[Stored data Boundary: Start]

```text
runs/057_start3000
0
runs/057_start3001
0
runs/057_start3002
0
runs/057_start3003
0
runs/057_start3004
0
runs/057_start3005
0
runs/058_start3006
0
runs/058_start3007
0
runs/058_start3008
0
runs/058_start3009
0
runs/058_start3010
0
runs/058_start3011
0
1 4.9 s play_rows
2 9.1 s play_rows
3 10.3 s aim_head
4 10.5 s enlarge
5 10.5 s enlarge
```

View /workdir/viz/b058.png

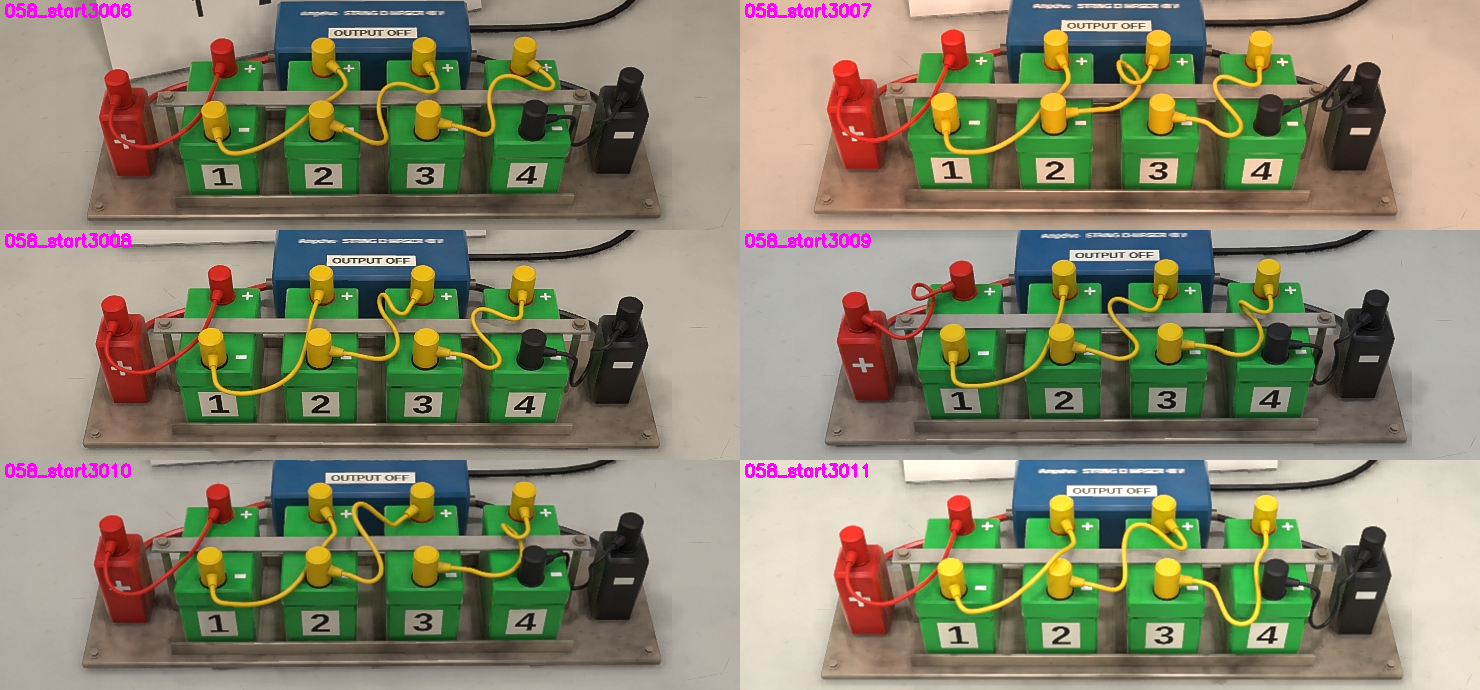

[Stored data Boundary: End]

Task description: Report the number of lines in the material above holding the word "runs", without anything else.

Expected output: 12